FIG. 11 is a diagram showing a step of rotating the inner peripheral side of the transferred coil in a direction in which the coil is tightened.

[Explanation of symbols]

 DESCRIPTION OF SYMBOLS 1 ... Coil wire material 11 ... Center axis 13 ... Rotating axis 15, 17 ... Step part, bolt member (posture change part) 16 ... Core metal (core part) 23 ... Wounding base 25 ... Lower temporary placement coil temporary placement stand 26 ... Coil presser plate 29: Temporary coil winding temporary storage section 30: Coil set section 33: Coil bending mechanism 36: Bending roller 38: Receiving roller 45: Coil outer circumference holding mechanism 50: Coil flat surface holding mechanism A: Double pancake coil A1 ... First layer coil part A2 ... First layer coil part.

Claims (3)

[Claims] 1. A wire rod temporarily wound in a cylindrical shape is separated from an intermediate portion, and a wire at one end side is fed out from the intermediate portion while changing the curvature of the wire rod by a bending mechanism, and the shape is formed from the inner peripheral side on the same plane. The first coil portion is formed by spirally winding while holding the coil portion. When the formation of the first coil portion is completed, the coil portion is turned over, overlapped with the first coil portion, and the other portion from the intermediate portion. A double pancake coil winding method, wherein the end-side wire is spirally wound while maintaining its shape from the inner peripheral side while changing the wire curvature in the same manner as described above to form a second-layer coil portion. . 2. The bending mechanism according to claim 1, wherein the first and second layers have a curvature larger than a predetermined curvature at an inner peripheral portion, a predetermined wire curvature at a central portion, and a smaller curvature at a peripheral portion than a predetermined wire curvature. 2. The double pancake coil winding method according to claim 1, wherein the wire is fed out so as to change the curvature of the wire. 3. A coil set portion for separating a wire temporarily wound into a cylindrical shape from an intermediate portion and setting each at a position separated in an axial direction, a core portion provided between the coil set portions, and an intermediate portion.
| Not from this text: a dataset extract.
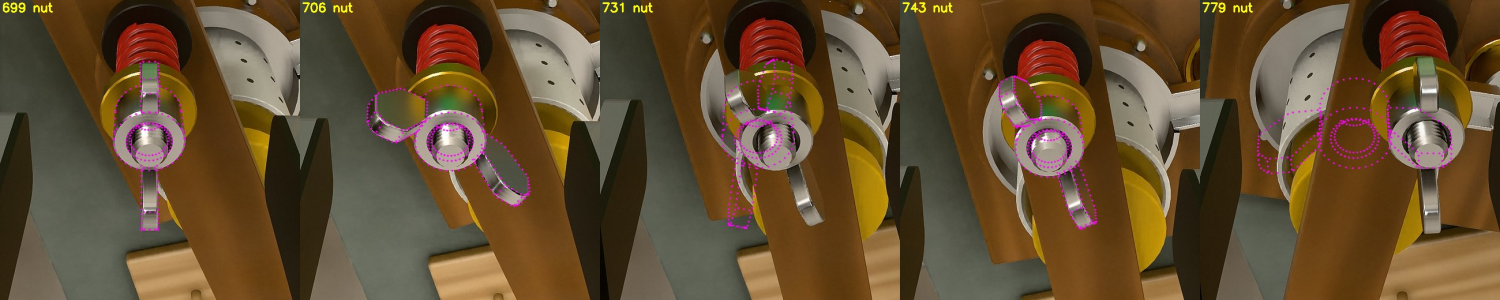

A winding mechanism for feeding the wire to one end while changing the wire curvature, winding the wire around the core while maintaining a spiral shape on the same plane, and finishing the winding to the core A posture changing portion for reversing the first-layer spiral coil portion, wherein the wire material from the intermediate portion to the other end portion is superimposed on the inverted first-layer coil portion, and is wound around the core portion by the winding mechanism. A coil forming apparatus characterized by forming a coil portion of a second layer by winding in a coil shape.